A distanza di 42 anni l’Eintracht Francoforte torna invece ad alzare al cielo un trofeo continentale vincendo l’Europa League e bissando il successo ottenuto nel lontano 1980 quando ancora si chiamava Coppa Uefa.

È il trionfo di Oliver Glasner e un sogno che si avvera per club e popolo bianconero dopo un percorso europeo pressoché perfetto, mentre gli scozzesi di Giovanni Van Bronckhorst se ne tornano a casa a mani vuote e con tanto amaro in bocca, nonostante una prestazione di personalità e carattere.

La cronaca del match

Nonostante un predominio nel possesso palla da parte della formazione scozzese, sono i tedeschi che provano a fare una gara più offensiva andando diverse volte alla conclusione. Tra imprecisione, respinte difensive e una sola vera parata di McGregor sul mancino di Knauff, l’Eintracht non riesce però a sfondare. Dall’altra parte i Rangers provano a sfruttare i pochi spazi che si aprono, spaventando Trapp giusto con Aribo (mancino a giro fuori di poco) e Lundstram (colpo di testa debole alzato in corner dal portiere).
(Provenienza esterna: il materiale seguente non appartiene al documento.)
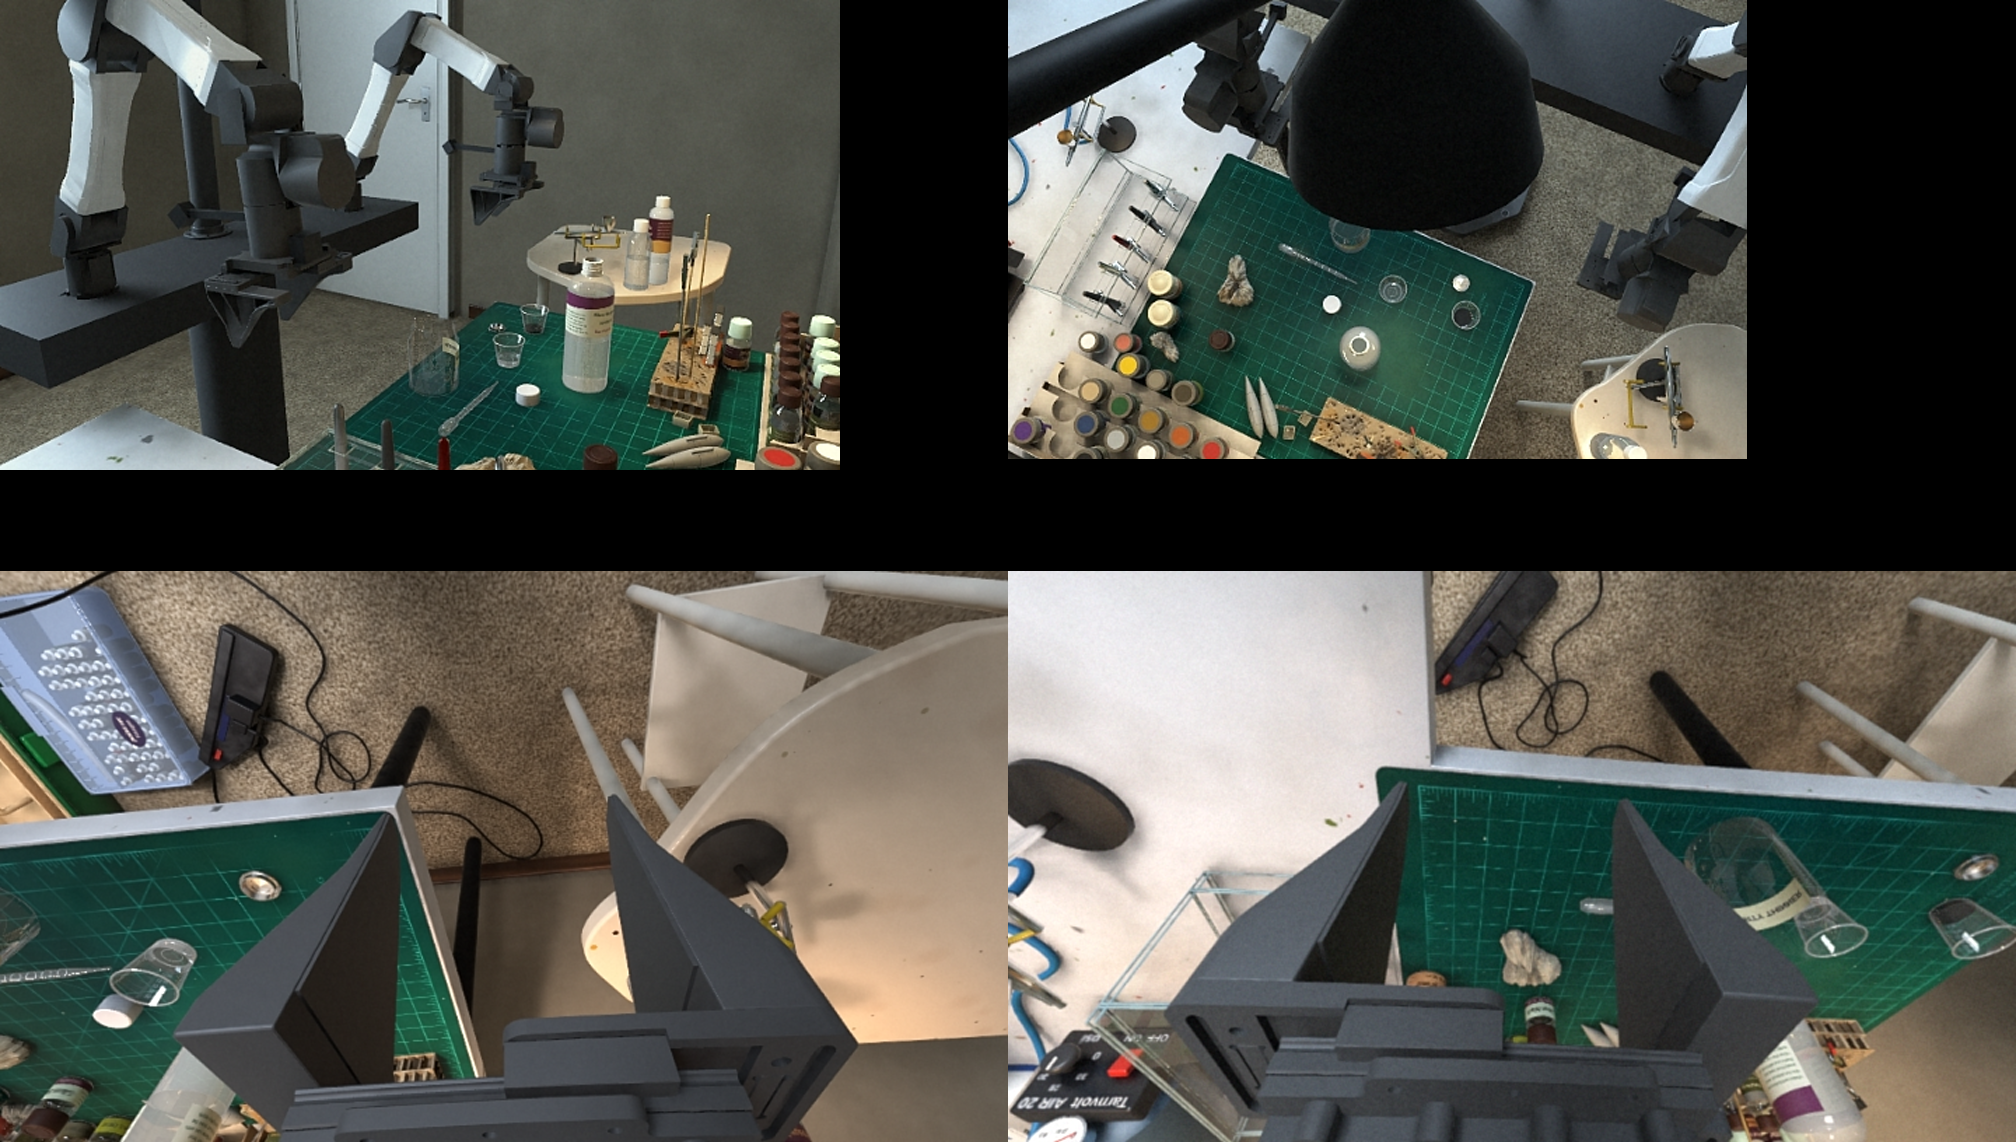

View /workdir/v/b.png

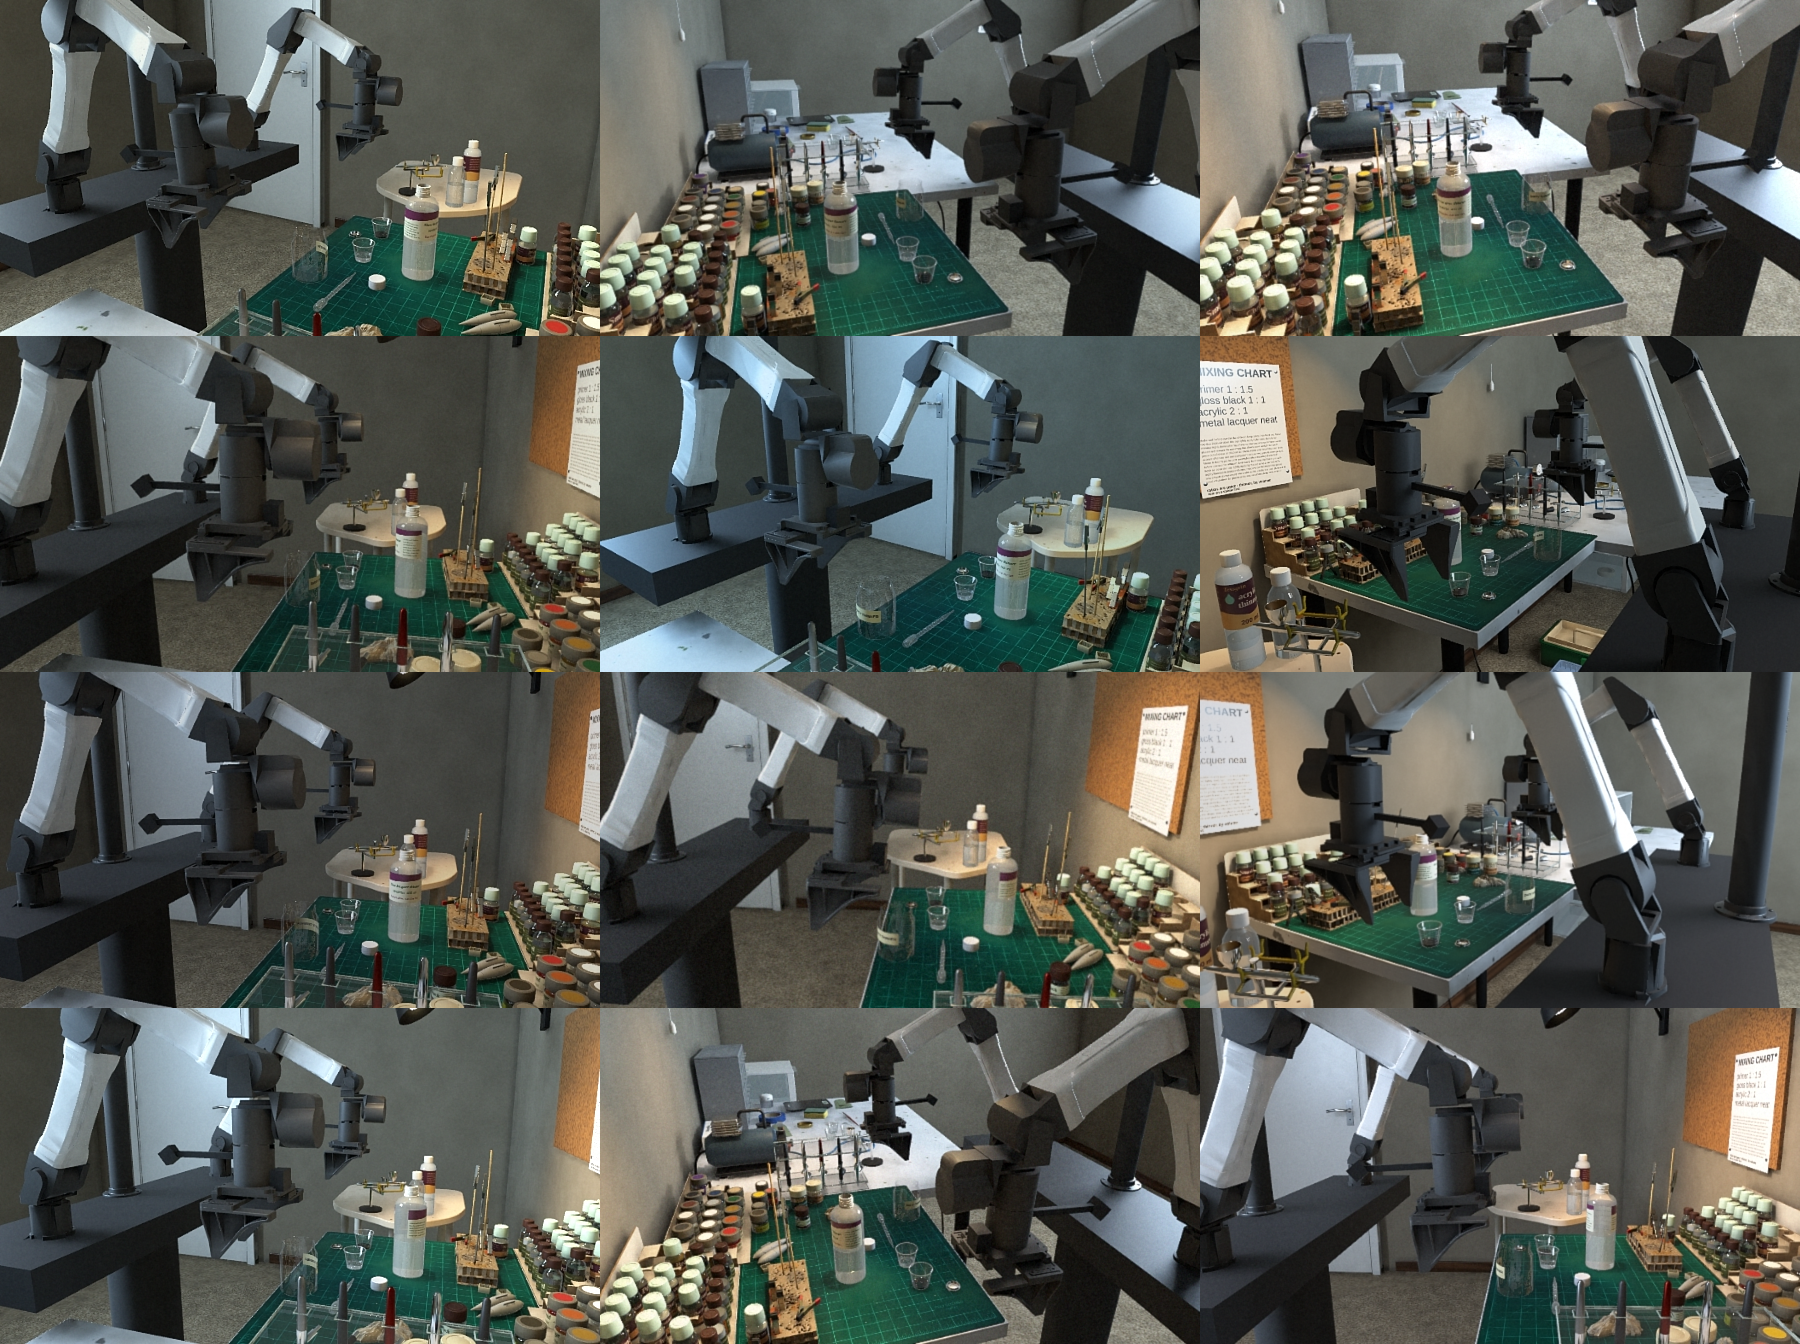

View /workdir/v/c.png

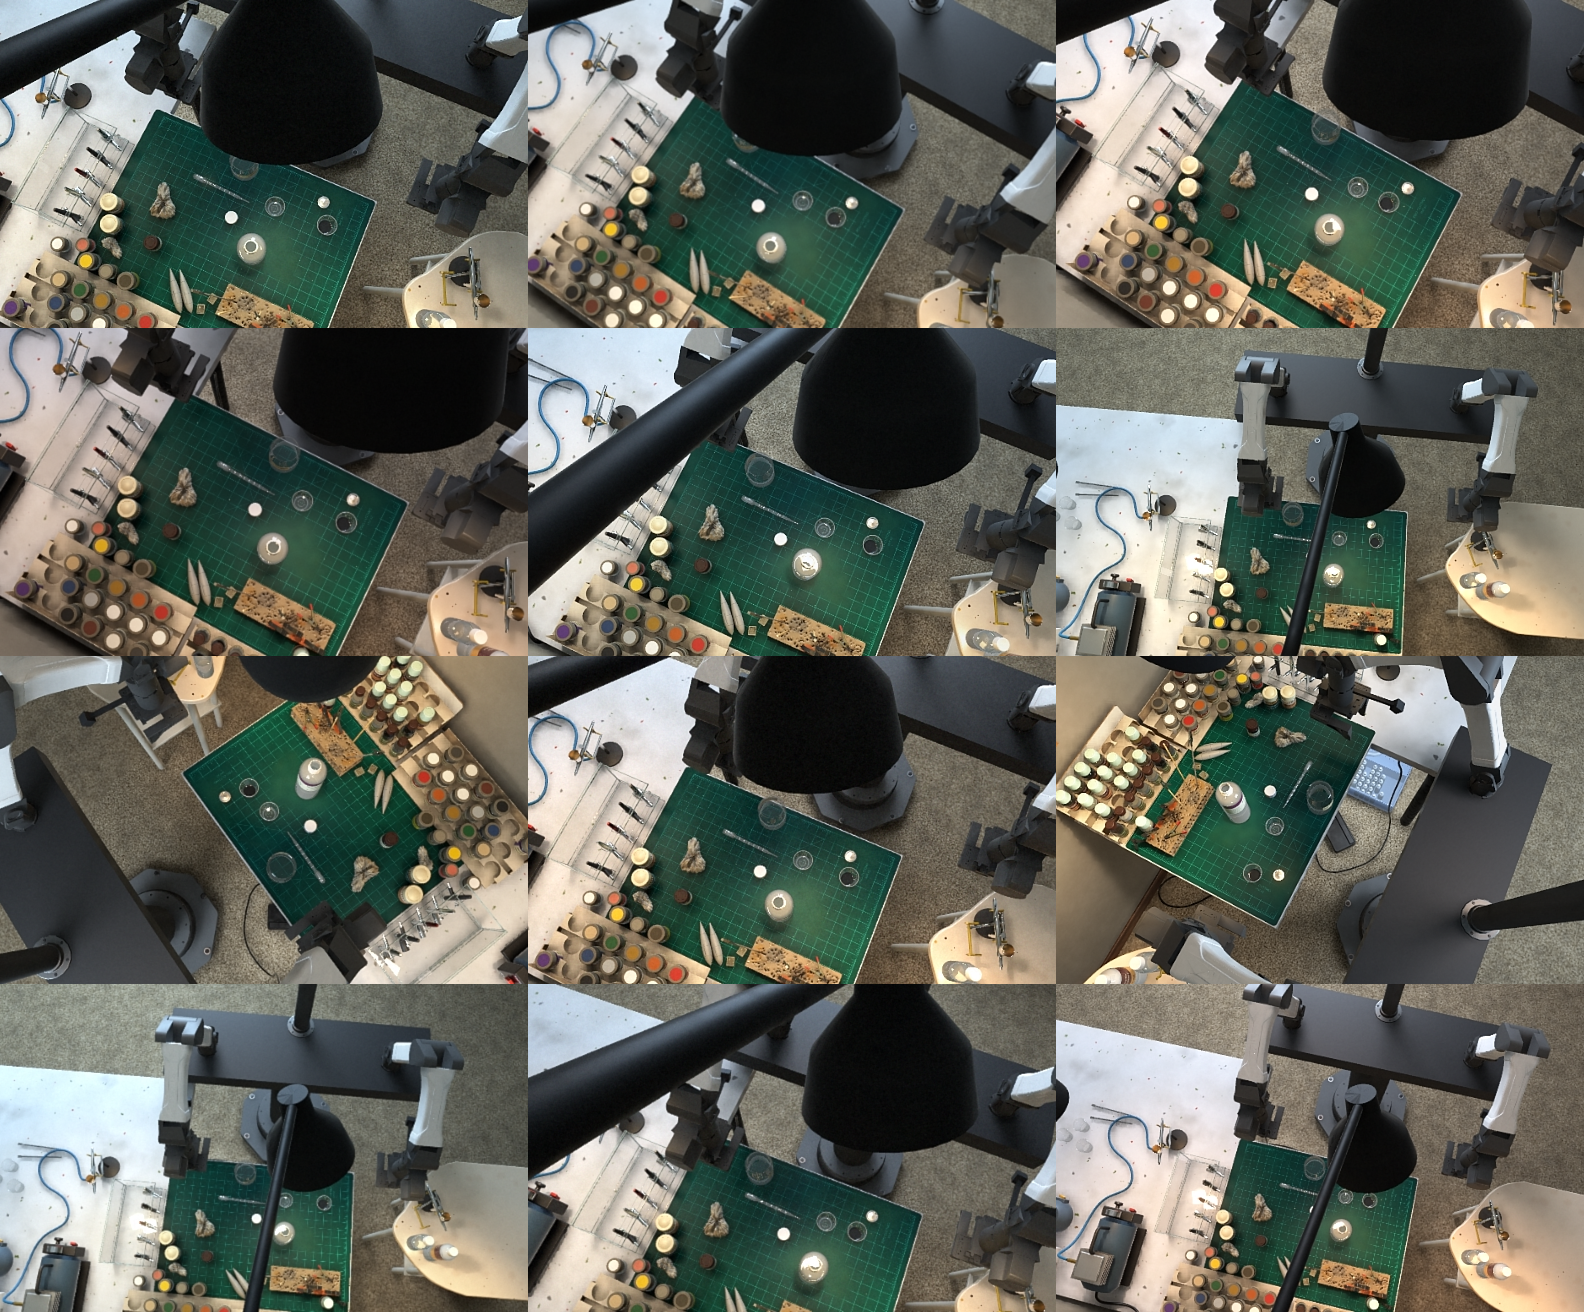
La ripresa si apre subito su buoni ritmi e con un’ottima occasione per parte, poi al 57’, quasi a sorpresa, arriva il vantaggio degli scozzesi: Sow tenta un retropassaggio di testa, Tuta scivola clamorosamente spianando la strada ad Aribo, che davanti a Trapp allarga il piatto mancino e firma l’1-0 dei Rangers.

L’Eintracht non ci sta, si riassesta immediatamente e dopo aver sfiorato il pareggio con Lindstrom, lo trova al 69’ grazie alla zampata di Borré, bravo ad anticipare Bassey sul cross di Kostic approfittando anche del sanguinoso mancato intervento di Goldson. Nel finale il match si fa caldissimo, entrambe le squadre provano a dare la sterzata decisiva ma altre grandi occasioni non se ne registrano.

Si va così ai supplementari, mentre stanchezza e lucidità continuano rispettivamente ad aumentare e diminuire. Il clamoroso match point al 118’ capita sul mancino di Kent, che si avventa sul cross del neo entrato Roofe trovando da due passi la respinta miracolosa di Trapp, con Davis che sulla ribattuta calcia alto dal limite. Ai rigori segnano tutti tranne l’ex Juventus Aaron Ramsey, che si lascia ipnotizzare da Trapp al quarto tiro degli scozzesi, con Borré che segna il penalty decisivo mandando in estasi la formazione tedesca.